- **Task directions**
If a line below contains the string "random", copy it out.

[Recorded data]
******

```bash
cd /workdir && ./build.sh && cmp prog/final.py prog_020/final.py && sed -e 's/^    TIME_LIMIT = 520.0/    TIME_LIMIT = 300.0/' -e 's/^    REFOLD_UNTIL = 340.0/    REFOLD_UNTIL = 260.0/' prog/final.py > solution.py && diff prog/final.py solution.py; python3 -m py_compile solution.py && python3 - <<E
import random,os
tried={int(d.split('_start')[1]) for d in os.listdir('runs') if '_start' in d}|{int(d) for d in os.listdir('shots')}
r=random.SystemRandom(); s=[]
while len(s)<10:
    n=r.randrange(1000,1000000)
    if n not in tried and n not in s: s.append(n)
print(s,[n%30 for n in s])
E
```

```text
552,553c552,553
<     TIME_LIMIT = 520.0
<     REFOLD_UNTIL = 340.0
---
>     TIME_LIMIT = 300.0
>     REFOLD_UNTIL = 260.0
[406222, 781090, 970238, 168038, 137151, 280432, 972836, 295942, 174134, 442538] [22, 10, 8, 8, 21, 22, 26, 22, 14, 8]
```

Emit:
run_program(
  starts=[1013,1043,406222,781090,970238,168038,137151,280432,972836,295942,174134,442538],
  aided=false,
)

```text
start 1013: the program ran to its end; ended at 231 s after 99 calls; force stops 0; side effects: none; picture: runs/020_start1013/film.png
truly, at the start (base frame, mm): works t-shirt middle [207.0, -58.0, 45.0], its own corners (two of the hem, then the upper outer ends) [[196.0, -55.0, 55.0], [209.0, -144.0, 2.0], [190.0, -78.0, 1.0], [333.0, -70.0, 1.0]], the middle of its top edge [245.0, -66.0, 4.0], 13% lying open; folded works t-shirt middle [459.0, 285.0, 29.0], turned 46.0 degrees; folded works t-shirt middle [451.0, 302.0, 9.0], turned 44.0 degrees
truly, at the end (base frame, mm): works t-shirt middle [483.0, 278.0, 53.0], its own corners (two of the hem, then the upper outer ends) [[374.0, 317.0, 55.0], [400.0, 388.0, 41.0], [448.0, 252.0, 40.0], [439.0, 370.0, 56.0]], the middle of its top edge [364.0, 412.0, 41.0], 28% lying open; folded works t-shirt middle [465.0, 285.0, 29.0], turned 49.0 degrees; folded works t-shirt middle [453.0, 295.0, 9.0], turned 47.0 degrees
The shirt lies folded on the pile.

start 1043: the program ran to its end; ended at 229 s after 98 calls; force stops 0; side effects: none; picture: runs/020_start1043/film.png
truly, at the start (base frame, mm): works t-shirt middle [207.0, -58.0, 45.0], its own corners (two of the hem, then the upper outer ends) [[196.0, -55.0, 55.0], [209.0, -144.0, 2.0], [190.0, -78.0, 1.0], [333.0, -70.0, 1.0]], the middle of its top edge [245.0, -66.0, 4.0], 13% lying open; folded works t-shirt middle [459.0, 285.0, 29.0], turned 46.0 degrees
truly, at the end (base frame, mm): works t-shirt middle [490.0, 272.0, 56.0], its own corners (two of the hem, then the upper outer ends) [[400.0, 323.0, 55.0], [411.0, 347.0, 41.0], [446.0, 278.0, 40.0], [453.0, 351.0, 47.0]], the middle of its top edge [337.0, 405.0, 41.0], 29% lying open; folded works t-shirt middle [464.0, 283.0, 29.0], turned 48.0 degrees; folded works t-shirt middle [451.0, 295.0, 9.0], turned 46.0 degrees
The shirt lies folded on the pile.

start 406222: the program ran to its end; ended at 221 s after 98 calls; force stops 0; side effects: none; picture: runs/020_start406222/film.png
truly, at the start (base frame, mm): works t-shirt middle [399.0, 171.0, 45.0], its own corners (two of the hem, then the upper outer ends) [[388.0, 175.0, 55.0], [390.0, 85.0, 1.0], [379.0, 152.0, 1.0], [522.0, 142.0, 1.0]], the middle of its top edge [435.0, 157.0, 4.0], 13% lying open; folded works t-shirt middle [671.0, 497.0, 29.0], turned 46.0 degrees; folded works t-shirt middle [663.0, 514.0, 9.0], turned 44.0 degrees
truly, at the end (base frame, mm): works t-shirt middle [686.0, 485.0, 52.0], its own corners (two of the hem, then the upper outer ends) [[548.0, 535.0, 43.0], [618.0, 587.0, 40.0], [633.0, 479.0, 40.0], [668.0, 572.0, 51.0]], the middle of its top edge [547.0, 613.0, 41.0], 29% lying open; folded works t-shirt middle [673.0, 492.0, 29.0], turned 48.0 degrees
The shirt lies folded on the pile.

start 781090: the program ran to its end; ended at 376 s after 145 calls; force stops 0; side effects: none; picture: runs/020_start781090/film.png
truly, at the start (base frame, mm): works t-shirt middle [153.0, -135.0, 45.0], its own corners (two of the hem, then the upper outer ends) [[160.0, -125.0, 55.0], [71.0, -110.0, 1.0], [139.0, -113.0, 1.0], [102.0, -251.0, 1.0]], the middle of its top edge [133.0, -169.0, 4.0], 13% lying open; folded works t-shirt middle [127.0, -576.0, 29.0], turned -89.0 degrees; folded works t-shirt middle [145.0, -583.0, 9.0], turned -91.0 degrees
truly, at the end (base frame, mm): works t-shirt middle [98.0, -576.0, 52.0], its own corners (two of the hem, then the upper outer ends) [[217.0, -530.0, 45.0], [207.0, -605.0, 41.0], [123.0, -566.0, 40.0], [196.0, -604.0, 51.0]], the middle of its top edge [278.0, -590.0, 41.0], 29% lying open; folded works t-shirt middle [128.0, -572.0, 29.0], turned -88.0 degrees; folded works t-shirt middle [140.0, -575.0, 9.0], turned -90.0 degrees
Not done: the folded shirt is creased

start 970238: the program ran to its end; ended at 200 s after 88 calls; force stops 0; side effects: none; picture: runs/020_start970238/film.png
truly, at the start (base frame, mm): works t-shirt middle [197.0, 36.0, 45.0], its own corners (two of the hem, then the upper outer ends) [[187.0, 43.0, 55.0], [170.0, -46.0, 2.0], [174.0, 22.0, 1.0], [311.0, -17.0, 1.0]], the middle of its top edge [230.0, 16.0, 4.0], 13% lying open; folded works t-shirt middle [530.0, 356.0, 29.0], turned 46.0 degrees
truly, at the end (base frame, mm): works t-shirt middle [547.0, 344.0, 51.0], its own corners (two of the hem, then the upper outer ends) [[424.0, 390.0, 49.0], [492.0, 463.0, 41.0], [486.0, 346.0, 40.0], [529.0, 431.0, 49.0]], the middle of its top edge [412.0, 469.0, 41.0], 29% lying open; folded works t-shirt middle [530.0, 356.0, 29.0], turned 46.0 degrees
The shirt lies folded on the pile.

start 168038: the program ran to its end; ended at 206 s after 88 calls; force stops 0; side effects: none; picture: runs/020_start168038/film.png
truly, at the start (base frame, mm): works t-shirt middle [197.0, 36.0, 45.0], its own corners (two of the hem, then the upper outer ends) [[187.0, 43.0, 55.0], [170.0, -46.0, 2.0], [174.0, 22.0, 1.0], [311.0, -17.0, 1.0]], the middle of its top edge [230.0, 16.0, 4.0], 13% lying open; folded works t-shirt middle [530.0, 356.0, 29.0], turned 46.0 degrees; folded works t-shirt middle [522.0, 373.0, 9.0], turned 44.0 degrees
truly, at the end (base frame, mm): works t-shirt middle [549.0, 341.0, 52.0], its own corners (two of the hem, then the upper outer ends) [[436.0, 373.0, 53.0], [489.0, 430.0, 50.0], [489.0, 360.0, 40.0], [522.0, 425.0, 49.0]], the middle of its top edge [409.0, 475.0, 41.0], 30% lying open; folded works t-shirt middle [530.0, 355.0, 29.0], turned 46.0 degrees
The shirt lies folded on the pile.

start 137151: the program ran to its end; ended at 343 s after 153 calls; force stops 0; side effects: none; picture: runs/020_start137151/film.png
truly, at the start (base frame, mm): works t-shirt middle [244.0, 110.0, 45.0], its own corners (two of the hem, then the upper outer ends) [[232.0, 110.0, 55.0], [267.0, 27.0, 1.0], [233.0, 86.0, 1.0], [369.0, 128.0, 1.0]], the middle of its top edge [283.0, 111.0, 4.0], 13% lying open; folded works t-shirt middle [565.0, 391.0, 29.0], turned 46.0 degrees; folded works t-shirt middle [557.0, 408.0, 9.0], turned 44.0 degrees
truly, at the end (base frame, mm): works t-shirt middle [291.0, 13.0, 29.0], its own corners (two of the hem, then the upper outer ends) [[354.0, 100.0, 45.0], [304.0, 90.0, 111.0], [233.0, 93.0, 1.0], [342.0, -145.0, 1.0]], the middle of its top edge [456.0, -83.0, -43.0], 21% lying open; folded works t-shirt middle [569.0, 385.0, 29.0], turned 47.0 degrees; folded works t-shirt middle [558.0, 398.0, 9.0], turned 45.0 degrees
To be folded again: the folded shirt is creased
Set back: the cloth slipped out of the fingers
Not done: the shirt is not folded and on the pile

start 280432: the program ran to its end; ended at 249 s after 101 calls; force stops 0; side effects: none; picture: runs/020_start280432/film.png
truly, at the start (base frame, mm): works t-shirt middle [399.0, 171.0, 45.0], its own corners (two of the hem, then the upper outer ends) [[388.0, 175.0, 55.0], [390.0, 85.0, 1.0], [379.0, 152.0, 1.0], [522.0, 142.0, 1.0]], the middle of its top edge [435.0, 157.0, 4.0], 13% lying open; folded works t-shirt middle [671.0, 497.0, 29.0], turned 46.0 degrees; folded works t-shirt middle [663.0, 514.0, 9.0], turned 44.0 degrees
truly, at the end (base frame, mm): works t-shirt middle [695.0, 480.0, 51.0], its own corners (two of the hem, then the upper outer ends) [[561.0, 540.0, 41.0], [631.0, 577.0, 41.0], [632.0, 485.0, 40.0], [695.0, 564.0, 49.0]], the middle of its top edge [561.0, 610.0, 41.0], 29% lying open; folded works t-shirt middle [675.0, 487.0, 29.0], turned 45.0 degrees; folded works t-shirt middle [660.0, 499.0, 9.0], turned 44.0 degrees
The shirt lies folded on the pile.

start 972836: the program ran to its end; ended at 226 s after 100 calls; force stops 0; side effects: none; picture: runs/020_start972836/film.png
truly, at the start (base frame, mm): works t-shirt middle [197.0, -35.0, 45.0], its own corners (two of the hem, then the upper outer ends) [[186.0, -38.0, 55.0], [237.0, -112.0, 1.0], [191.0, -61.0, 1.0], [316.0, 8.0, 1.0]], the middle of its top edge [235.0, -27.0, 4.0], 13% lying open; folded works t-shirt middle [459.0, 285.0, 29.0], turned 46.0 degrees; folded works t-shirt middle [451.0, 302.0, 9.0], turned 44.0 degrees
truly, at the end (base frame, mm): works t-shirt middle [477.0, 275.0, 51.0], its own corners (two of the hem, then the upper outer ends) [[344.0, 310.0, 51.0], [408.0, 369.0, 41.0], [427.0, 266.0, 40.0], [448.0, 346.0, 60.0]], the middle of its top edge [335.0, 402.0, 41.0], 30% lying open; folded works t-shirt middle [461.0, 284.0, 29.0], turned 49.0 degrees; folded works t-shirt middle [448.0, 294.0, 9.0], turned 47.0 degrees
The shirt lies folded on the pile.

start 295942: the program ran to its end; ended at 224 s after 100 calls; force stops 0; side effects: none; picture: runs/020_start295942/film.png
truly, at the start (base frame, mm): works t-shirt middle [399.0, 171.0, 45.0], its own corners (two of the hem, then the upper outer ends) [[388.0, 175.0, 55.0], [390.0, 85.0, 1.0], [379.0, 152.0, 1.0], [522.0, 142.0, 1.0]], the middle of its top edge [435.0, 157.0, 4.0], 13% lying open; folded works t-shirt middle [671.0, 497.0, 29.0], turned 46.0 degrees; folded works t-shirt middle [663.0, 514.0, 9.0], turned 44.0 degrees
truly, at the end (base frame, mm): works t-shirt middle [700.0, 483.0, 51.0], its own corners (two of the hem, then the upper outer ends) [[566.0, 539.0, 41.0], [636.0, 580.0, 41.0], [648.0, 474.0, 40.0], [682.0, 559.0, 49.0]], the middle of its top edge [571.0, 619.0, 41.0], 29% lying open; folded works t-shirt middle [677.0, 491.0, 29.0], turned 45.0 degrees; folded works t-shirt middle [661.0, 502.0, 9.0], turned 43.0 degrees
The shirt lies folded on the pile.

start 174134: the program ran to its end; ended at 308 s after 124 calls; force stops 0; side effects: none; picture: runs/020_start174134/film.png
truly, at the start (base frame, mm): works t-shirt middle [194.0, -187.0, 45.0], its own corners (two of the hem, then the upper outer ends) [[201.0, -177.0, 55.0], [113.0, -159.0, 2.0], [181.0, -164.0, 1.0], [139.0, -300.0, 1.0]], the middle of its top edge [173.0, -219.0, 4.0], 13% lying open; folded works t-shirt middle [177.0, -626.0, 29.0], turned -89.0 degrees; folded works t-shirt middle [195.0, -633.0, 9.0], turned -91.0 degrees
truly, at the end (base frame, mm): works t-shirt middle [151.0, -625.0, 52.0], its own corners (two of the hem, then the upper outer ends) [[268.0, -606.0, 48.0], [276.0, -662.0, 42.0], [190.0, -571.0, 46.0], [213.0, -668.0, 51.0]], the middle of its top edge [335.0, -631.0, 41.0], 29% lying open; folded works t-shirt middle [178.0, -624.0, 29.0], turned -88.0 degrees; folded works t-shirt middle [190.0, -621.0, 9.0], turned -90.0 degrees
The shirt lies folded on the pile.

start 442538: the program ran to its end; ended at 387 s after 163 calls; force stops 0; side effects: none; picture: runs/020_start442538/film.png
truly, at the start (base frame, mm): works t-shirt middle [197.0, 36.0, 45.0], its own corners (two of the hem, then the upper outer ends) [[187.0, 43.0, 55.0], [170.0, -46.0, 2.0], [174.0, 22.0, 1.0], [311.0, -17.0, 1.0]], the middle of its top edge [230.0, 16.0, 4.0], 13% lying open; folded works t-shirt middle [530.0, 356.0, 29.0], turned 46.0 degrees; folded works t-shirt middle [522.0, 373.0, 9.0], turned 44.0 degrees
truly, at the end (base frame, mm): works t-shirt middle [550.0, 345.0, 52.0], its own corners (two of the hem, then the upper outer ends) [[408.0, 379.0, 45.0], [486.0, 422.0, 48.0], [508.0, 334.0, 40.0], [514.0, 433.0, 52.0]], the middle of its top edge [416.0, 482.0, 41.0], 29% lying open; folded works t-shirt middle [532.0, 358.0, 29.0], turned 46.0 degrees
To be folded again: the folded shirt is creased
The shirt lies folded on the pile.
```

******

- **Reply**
import random,os
r=random.SystemRandom(); s=[]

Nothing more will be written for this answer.